Il est loin le temps où les vendanges étaient faites par les villageois, sans contrat écrit, juste entre personnes familières… Aujourd'hui, soit les viticulteurs utilisent la machine à vendanger, soit ils ont recours à une main-d'œuvre souvent venue de loin… Dans ce dernier cas, ils passent alors un contrat de vendange. Dans l'esprit de l'employeur, il s'agit d'un contrat à durée déterminée. Une affaire récente montre que les choses ne sont pas aussi simples…
Dans une propriété du sud de la France, un régisseur est chargé de l'organisation des vendanges. Il fait appel à des intermittents, notamment à monsieur Zenaguy, en recherche d'emploi. Le 27 août, un contrat est passé. Il doit se terminer « à la fin des vendanges », sans autre précision. Pour le régisseur, tout dépend en effet de la météo à venir et même de la charge des souches…
Echec de la tentative de conciliation
Fin septembre, les dernières hottes sont versées dans la benne. La récolte est finie. Monsieur Zenaguy n'a plus qu'à recevoir sa paie et reprendre sa quête d'emploi. Il affirme alors avoir été recruté pour une durée indéterminée. Son employeur soutient que les vendanges terminées et le matériel rangé, le contrat de travail a pris fin le 24 septembre.
Monsieur Zenaguy, probablement soutenu par le syndicat des ouvriers agricoles, saisit alors le conseil des prud'hommes pour obtenir la requalification de sa convention d'embauche en contrat de travail à durée indéterminée. Après une tentative de conciliation qui n'aboutit pas, l'affaire est appelée en jugement devant la section agricole du conseil.
Ici, le débat va devenir instructif : depuis une ordonnance du 12 mars 2007 applicable à partir du 1er mai 2008, le code rural a précisé que le contrat de vendange doit avoir une durée maximale d'un mois (article 718-5).
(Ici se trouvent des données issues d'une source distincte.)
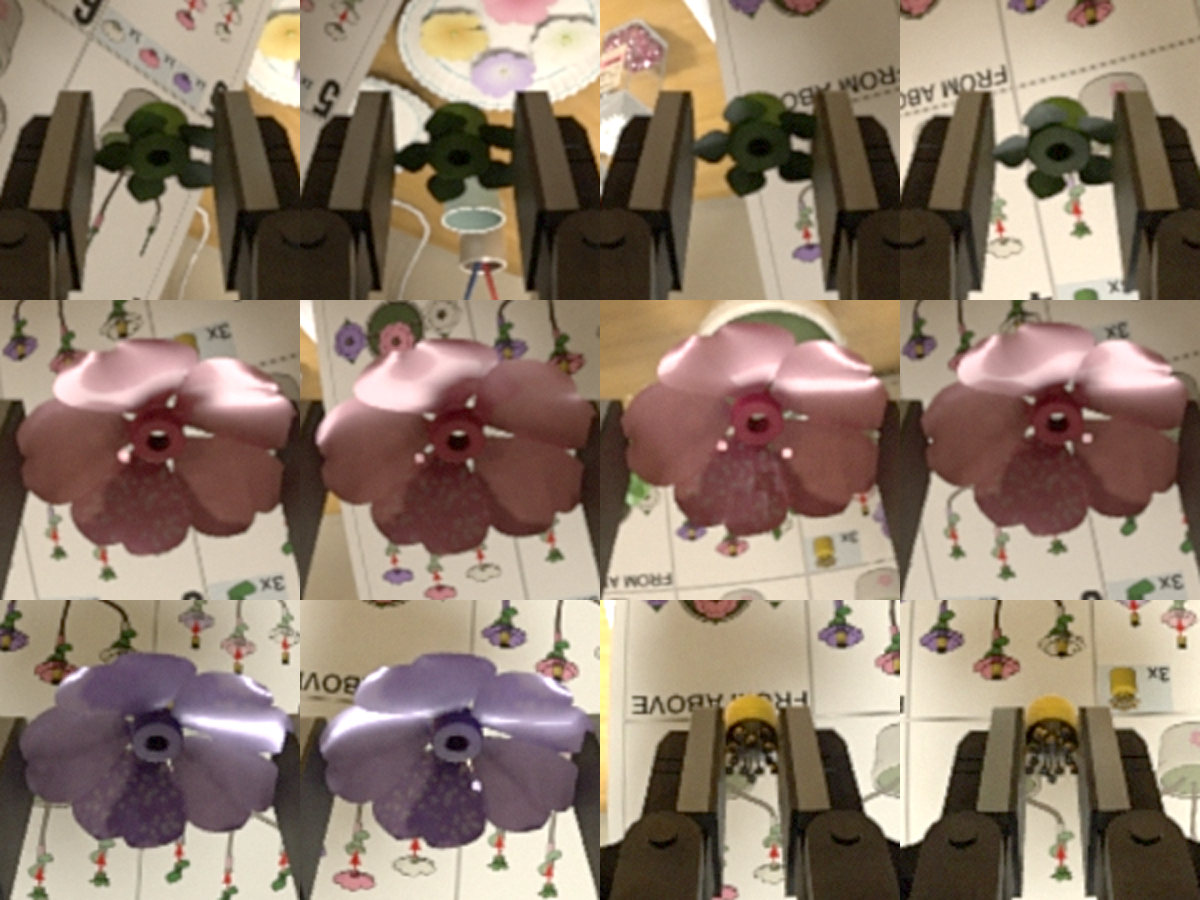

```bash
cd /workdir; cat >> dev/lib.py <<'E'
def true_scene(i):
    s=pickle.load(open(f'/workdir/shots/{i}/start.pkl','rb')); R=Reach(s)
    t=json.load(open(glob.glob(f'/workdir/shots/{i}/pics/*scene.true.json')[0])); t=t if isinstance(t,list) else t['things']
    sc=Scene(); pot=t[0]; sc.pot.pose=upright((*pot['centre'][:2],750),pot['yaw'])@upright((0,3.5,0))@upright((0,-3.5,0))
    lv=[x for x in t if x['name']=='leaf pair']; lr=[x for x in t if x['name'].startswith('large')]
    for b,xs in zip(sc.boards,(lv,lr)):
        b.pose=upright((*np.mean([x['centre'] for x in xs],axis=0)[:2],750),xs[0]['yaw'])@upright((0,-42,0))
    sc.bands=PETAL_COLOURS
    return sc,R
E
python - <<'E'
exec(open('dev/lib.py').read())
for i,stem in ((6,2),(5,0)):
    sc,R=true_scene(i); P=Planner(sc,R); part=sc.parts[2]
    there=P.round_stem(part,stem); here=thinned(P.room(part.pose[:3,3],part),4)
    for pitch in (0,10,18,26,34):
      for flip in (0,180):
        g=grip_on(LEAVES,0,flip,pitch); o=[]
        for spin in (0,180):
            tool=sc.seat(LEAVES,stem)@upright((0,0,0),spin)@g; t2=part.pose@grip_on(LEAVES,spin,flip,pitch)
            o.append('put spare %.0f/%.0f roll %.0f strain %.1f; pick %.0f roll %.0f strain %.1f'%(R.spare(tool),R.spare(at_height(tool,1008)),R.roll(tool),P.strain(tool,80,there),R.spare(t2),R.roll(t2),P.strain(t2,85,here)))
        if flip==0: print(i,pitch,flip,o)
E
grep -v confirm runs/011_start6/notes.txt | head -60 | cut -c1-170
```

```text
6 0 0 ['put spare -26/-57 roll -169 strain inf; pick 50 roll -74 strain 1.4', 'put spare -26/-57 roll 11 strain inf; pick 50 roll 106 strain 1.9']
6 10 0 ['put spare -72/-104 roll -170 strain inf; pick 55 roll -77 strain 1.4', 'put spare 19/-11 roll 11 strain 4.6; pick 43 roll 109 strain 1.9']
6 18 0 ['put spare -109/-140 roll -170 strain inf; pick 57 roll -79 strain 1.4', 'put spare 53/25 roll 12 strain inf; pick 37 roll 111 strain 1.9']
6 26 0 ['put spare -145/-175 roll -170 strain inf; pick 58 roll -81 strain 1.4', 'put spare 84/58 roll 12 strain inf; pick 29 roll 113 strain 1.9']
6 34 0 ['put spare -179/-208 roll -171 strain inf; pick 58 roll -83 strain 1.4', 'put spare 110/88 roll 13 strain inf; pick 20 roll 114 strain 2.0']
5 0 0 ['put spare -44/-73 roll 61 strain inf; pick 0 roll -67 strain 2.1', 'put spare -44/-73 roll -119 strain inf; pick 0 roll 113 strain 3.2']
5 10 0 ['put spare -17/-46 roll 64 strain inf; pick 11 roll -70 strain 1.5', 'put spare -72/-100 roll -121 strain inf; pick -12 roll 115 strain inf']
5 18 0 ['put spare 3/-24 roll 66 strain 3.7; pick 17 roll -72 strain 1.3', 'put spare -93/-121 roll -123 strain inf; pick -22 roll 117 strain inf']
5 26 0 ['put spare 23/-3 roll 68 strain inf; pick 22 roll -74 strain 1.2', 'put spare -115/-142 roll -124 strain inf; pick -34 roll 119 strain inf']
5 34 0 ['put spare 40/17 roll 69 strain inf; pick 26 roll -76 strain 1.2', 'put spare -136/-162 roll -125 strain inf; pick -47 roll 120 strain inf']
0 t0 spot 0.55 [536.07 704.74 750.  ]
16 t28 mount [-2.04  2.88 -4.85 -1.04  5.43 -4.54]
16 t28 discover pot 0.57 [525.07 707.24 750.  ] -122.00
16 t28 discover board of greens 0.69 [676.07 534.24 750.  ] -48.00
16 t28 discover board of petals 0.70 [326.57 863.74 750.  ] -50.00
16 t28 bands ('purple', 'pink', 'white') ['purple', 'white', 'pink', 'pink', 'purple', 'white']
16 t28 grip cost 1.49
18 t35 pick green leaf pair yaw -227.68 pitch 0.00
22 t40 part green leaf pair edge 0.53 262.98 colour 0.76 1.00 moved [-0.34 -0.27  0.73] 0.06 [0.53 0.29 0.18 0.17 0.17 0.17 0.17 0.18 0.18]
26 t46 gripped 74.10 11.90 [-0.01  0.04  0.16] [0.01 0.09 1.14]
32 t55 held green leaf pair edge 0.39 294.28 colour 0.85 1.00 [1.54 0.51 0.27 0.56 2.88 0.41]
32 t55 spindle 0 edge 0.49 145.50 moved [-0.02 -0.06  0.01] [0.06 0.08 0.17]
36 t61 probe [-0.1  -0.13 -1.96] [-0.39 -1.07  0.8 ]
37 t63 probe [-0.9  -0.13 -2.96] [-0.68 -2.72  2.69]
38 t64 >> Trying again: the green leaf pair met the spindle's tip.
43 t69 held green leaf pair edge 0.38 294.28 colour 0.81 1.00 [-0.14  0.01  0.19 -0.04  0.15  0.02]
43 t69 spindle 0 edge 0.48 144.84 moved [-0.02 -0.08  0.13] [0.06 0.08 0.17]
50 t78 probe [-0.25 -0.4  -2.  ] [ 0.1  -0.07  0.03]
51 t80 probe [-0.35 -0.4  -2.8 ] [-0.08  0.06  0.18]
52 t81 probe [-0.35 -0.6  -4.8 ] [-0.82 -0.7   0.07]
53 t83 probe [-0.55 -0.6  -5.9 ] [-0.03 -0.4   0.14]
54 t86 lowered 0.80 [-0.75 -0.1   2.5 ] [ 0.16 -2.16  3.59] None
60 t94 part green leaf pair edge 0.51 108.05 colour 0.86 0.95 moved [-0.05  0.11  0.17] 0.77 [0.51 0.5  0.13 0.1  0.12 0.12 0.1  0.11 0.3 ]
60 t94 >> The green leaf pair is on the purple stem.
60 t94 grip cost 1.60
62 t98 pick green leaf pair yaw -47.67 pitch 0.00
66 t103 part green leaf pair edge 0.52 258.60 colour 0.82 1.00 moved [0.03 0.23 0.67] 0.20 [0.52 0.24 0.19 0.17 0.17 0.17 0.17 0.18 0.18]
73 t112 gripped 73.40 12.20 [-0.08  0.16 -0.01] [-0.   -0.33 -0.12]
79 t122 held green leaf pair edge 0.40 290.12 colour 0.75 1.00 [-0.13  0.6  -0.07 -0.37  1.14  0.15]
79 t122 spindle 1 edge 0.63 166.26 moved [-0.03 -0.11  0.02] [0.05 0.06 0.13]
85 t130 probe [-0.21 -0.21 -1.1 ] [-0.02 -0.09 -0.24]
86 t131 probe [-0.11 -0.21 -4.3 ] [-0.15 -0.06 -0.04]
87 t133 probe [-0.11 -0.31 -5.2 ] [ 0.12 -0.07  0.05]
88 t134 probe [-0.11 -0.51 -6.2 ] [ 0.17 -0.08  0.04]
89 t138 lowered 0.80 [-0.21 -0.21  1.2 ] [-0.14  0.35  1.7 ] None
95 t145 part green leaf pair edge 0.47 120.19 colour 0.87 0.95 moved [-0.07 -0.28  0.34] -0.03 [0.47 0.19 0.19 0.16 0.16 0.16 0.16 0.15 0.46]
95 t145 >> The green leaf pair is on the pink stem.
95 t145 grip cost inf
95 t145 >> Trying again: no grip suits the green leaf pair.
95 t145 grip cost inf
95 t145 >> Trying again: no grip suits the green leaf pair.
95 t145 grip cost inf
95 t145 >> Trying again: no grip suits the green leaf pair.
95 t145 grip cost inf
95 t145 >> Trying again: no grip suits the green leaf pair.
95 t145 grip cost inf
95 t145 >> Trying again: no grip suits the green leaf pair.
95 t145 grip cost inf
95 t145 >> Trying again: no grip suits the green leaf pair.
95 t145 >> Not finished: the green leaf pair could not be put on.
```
Par ailleurs, le Code du travail pose comme principe qu'un contrat de travail à durée déterminée doit comporter un terme précis dès sa conclusion (article 1242-7).
L'employeur soutient qu'il est bien dans les clous. Il argumente que le contrat de monsieur Zenaguy était un contrat à durée déterminée puisqu'un terme était fixé : la fin des vendanges. Il ajoute que ce contrat n'avait pas eu une durée supérieure à un mois, conformément au code rural (article 718-5).
Les juges vont avoir une autre analyse. Ils rappellent que le contrat de vendange, prévu par le code rural, est un contrat saisonnier. Selon le Code du travail, ce type de contrat doit comporter une durée minimale (article 1242-7, paragraphe 3). Or, celui de monsieur Zenaguy ne comportait ni un terme fixe, ni une durée minimale dès sa conclusion. A ce titre, il ne pouvait être considéré comme un contrat saisonnier. Les juges du tribunal des prud'hommes, puis ceux de la cour d'appel ont donc requalifié le contrat de monsieur Zenaguy en contrat à durée indéterminée, avec les conséquences que l'on sait en cas de rupture abusive. La Cour de cassation a confirmé leur analyse.
Lorsqu'on embauche quelqu'un pour faire les vendanges, le mieux est de conclure un contrat d'une durée déterminée inférieure à un mois, avec la date d'achèvement précis. Il faut ensuite espérer que les vendanges seront achevées avant la fin de ce mois.
Si ce n'est pas le cas, on pourra renouveler le contrat, à condition que cette reconduction ne donne pas lieu à une période d'engagement supérieure à deux mois (article 718-5 du code rural).